After Joe left, I sat a minute before I went to nine o'clock track practice. To have runners like those three on my little team had been the hurting dream ever since I'd left Penn State. I felt overcome by memories and pain.

 

The moment I first saw the Oregon three, I felt a vague unease. They sat, or sprawled, in my office. I had shut the door and hung out my
COACH IN CONFERENCE DO NOT DISTURB
sign. They gazed at me in silence. I gazed back. I knew their faces well from all the photos I'd seen in
Track & Field News, Runner's World
and
Sports Illustrated.

They looked like three travel-stained rock musicians who'd been busted flat in Memphis. They had hollowed eyes and beards. I thought with a twinge of nostalgia of the 1950s, when every runner had a crewcut and a clean shave. Even I didn't insist on crewcuts any more.

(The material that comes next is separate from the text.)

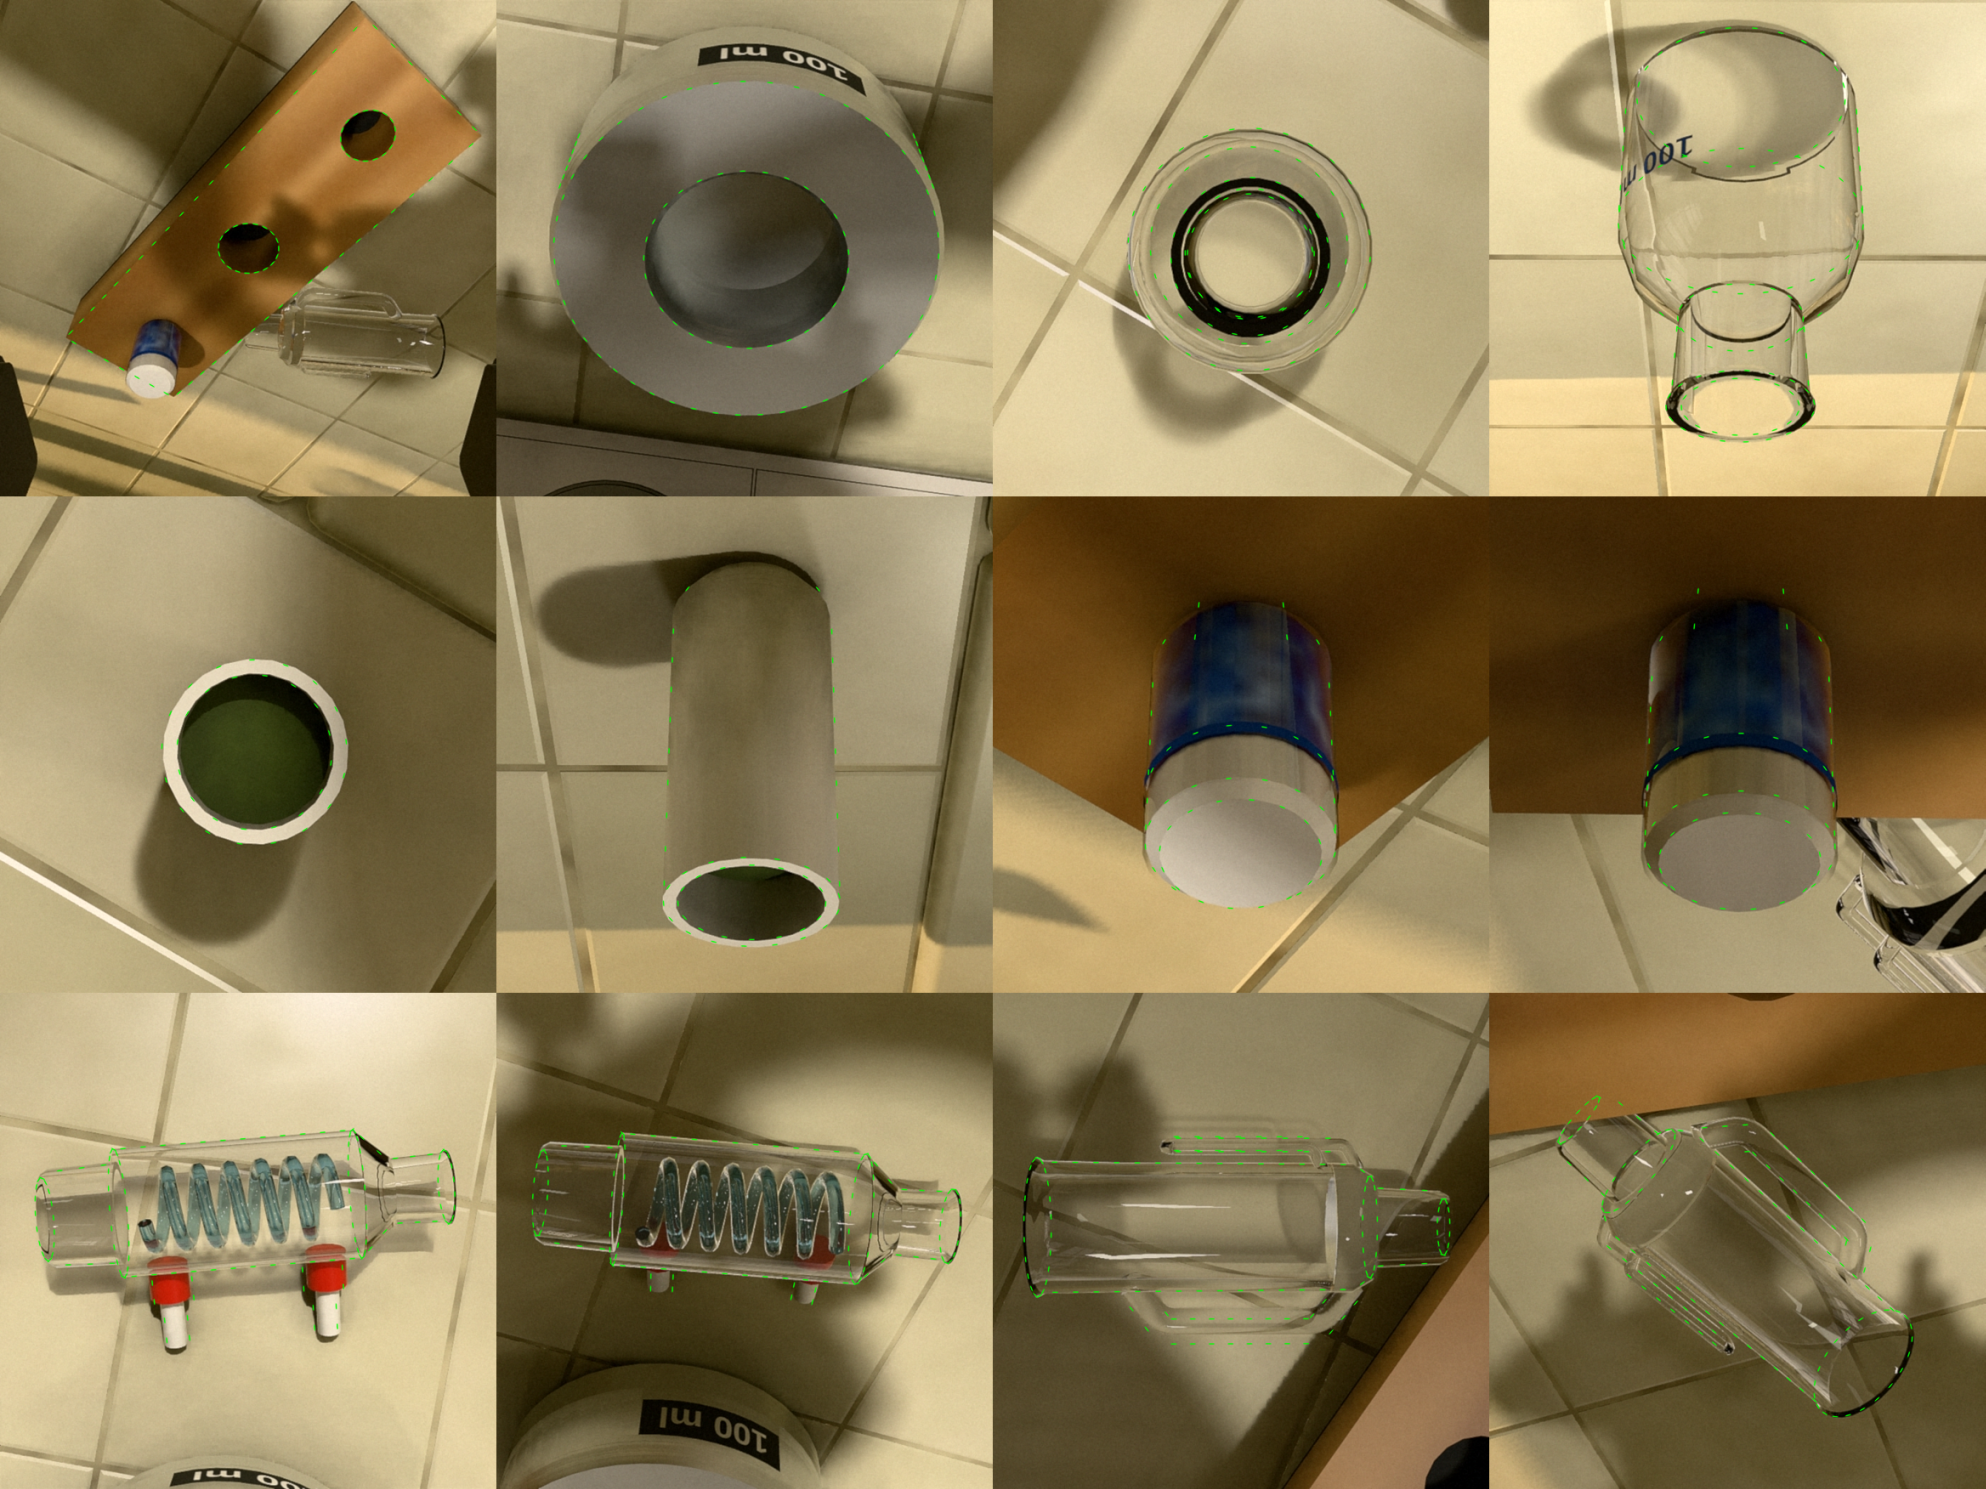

The superstar of the three was miler Vince Matti. He was also the best-looking. He was twenty-two, from Los Angeles, tall and rangy, as a miler should be. He had wavy coal-black hair down to his collar, insolent brown eyes, and a little scar under his right eye. He wore faded Levis, a torn Air Force jacket and mountain

boots. He owned a 3:52.19, the third-fastest U.S. mile in history. He also owned a pair of injury-prone legs that kept him from running like that about half the time. He was, I knew, very free with his elbows in a race and very hot-tempered.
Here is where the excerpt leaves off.